Well, sometimes your private life just kicks in at the busiest time of the year, and just doesn’t give a shit that you planned to publish your Christmas dinner in the beginning of December. Instead I now have a last minute Christmas quickie for you shortly before Christmas Eve.
But let’s focus on the good things: This stuffed pumpkin with sweet-sour kale, crispy pecan nuts and dried tomatoes with an almond butter sauce is generally a beautiful winter dish. Savory, thick, spicy and warming.
I’ve planned to stuff a pumpkin for a while now, and I’m sure there’ll be more recipes of this kind following next year, now that I got the hang of it. The stuffing took me quite some evenings of brainstorming. I couldn’t possibly bother you again with spinach and feta – my favourite combo ever – again. But I neither felt like making a meat stuffed pumpkin.
The final, chosen stuffing will make meat lovers equally happy as vegans. The taste got everything covered you could wish for. A hearty, soft pumpkin, sweet-sour kale, crunchy nuts and salty tomatoes. The almond butter sauce has a nice touch of acid while mainly being nutty and rich.
As sides we had a simple, creamy and perfect potato purée with loads of garlic – the recipe will follow… when the time is right 😀 – and green beans from the freezer with onions and smoked tofu dices.
A well rounded dish I’d say, so let’s get started!
- 1 medium sized butternut pumpkin (~ 1,5 -2kg)
- 2 cloves of garlic
- 30ml olive oil
- 1 tsp smoked paprika
- 2-3 twigs of rosemary
- salt & pepper
- 3-4 hands full of kale (~300g)
- 30ml olive oil
- 2-3 tbsp maple syrup (or honey)
- 1 tbsp hot mustard
- 20ml apple vinegar
- some salt
- 30g dried tomatoes (favourably in oil)
- 2 hands full of roasted pecan nuts
- 200ml vegetable broth
- 4 tbsp almond butter
- 1 dash of apple vinegar (or lemon juice)
- 1 tbsp nutmeg
- 1 tbsp margarine
- Preheat the oven to 200°C / 392°Fand cover a tray with baking paper.

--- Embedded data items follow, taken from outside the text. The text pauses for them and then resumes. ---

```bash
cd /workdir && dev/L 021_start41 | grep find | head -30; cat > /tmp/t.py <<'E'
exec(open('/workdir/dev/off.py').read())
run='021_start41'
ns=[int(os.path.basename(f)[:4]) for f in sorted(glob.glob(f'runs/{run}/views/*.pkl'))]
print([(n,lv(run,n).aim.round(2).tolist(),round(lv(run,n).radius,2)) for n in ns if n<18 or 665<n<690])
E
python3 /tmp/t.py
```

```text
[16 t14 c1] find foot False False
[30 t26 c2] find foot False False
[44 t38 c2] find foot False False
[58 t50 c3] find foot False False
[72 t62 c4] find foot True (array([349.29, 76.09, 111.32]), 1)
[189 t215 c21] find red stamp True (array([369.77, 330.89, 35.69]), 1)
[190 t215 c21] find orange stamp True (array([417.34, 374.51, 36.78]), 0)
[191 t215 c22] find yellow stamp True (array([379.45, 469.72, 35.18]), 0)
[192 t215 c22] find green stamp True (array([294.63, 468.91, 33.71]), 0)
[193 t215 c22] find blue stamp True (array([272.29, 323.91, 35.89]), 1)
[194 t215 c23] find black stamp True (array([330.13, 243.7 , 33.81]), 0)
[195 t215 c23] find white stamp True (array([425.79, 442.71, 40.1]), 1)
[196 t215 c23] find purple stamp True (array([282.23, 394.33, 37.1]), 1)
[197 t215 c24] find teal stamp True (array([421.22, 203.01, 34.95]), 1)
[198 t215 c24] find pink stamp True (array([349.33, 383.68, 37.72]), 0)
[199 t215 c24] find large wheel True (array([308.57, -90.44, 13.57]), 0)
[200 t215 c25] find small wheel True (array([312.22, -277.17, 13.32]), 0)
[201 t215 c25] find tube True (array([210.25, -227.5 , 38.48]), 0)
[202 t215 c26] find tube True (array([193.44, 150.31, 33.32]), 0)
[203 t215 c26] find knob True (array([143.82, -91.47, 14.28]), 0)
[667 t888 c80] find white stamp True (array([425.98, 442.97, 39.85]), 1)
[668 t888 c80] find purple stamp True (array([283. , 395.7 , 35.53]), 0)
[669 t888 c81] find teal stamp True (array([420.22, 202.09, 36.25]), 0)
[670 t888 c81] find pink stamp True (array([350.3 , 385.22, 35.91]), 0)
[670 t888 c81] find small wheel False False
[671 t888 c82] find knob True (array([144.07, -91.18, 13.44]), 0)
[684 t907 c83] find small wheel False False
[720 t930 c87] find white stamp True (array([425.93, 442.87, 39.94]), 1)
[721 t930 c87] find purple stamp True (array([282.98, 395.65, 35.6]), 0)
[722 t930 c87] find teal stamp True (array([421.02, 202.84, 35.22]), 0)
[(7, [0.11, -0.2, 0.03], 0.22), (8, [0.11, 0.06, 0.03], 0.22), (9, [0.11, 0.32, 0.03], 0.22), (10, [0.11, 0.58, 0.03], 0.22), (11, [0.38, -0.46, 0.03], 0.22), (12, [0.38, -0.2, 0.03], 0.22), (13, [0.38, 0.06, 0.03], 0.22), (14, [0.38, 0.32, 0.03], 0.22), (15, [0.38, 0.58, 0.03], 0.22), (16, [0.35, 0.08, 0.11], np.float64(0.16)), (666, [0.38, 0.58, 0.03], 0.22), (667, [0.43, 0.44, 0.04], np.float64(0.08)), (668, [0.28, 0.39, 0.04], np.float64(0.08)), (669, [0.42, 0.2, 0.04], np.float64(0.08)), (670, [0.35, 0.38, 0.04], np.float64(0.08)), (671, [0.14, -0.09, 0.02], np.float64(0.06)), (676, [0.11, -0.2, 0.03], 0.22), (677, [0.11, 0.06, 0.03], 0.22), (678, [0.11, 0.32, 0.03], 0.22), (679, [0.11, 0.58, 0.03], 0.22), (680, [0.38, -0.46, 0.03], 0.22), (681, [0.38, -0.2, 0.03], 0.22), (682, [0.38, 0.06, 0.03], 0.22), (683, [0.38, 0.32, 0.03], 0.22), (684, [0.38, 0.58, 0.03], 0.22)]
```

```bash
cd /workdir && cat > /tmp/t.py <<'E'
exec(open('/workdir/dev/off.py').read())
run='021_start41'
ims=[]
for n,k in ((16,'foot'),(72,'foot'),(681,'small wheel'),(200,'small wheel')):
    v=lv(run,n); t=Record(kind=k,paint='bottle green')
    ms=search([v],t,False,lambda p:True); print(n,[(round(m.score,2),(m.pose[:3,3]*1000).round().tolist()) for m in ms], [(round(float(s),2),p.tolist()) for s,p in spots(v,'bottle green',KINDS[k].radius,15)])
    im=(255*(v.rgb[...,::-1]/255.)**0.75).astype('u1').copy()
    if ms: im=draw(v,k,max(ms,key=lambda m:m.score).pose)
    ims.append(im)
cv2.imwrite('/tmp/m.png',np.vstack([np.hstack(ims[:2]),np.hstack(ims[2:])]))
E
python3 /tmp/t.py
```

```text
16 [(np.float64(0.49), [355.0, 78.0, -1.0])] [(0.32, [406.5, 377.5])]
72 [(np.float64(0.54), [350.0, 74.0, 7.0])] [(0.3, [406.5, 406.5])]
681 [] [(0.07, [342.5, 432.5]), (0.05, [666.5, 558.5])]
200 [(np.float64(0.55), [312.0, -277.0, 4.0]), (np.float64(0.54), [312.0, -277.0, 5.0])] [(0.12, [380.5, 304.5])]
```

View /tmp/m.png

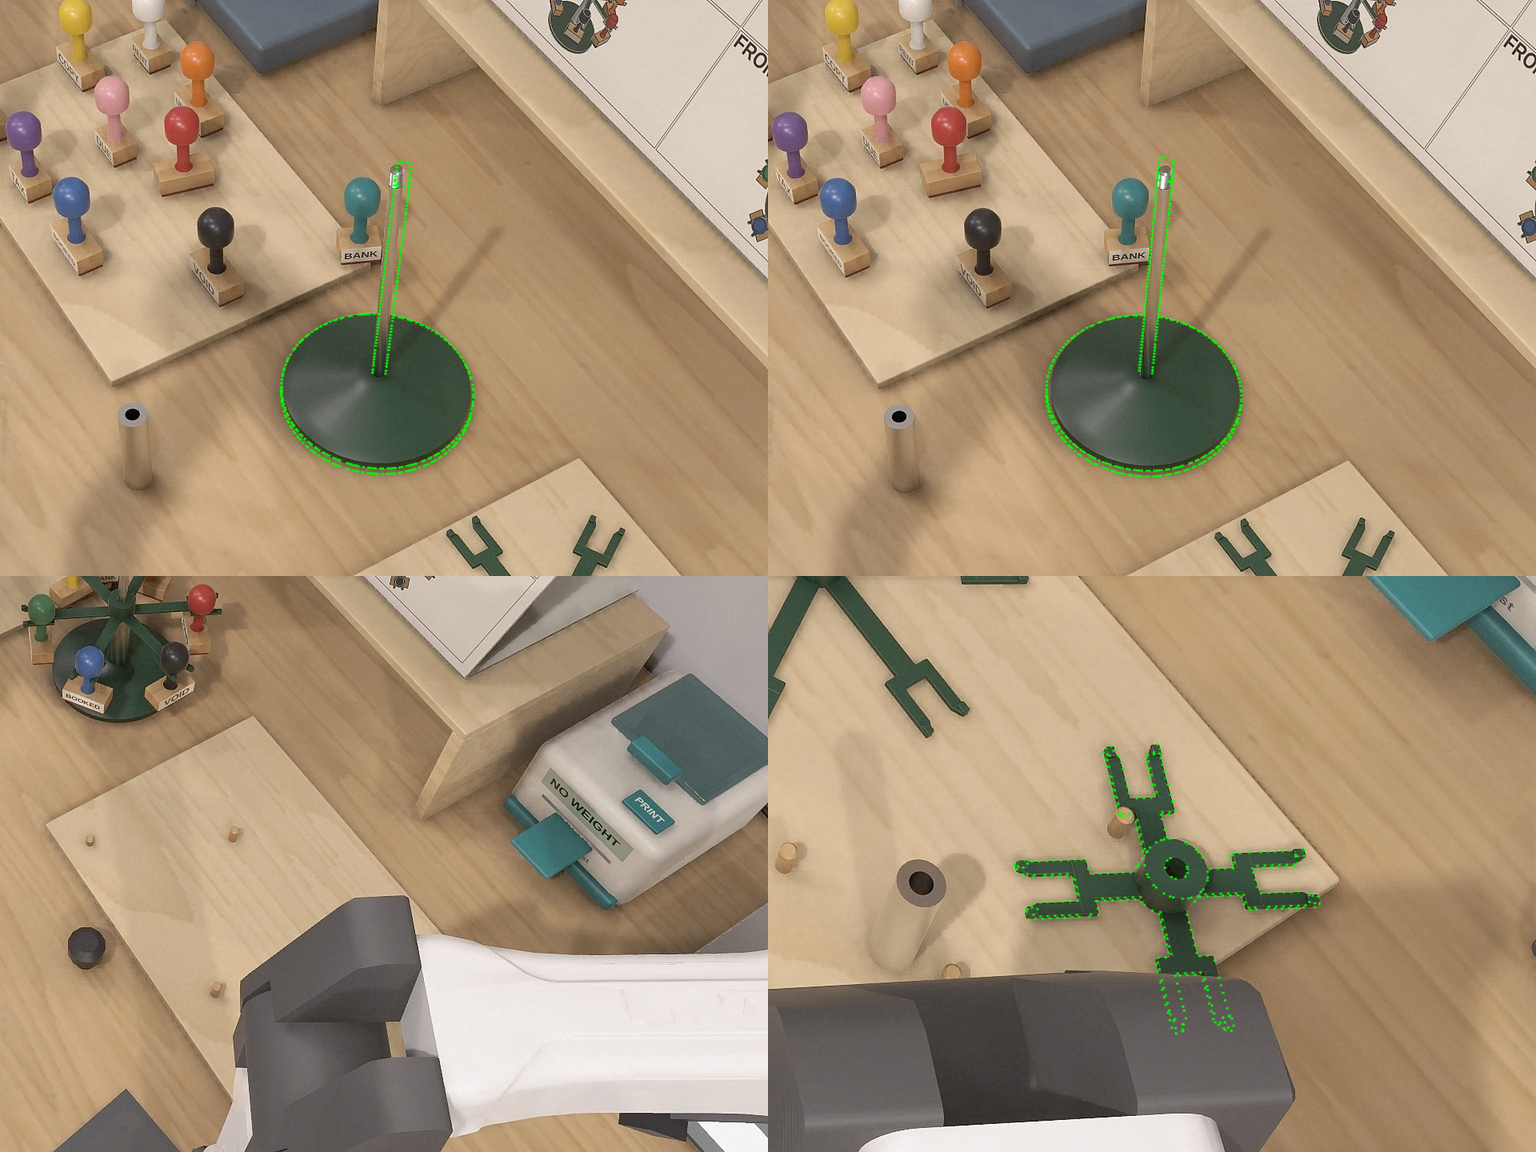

- Halve the pumpkin and remove the seeds. With a sharp knife cut both ways diagonally into the pumpkin flesh. The cuts shall be deep, but not too deep to injure the outer skin.
- Mince two cloves of garlic and add them to a bowl with olive oil, smoked paprika, salt and pepper.
- With a brush or your hands spread the marinade evenly on both pumpkin halves. Whatever is left over can be poured into the scraped out part of the pumpkin. Add the rosemary twigs lastly.
- On a baking tray put the pumpkin into the oven to roast it for 60-80 minutes until soft. From time to time you can spoon the leftover olive oil onto the drier parts of the pumpkin.
- After about 45 minutes the pumpkin should be already half way soft and you may want to spoon out the soft parts of the flesh (and leave it in the pumpkin). This will speed up the further roasting process.
- While the pumpkin is roasting you can prepare the stuffing.
- Rinse the kale in cold water and knead it thoroughly with your hands. Remove the leaves from the hard stems and let them drain in a sieve.
- Mix oil, vinegar, mustard, maple syrup and salt in a big bowl to a dressing. Bit by bit add the kale and knead the dressing in the leaves. It's easiest if you just use your hands for this.
- Roast the pecan nuts without oil in a pan. Let the tomatoes drain from excess oil on a paper towel and cut them into small pieces.
- Take the soft and roasted pumpkin out of the oven and turn if off. Now add the kale, tomatoes and pecan nuts evenly into both pumpkin pieces and put it into the oven with the remaining heat while you prepare the almond butter sauce.
- In a pot bring the broth and almond butter to a boil slowly. Once it simmers add a little margarine, a dash of apple vinegar and – if necessary – some salt and let the sauce reduce on medium heat. If your sauce does not seem to get thick enough add a teaspoon of starch solved in some warm water.
- Remove the pumpkin from the oven and serve it on a plate (maybe on a bed of kale). I recommend creamy mashed potatoes and crisp green beans as sides.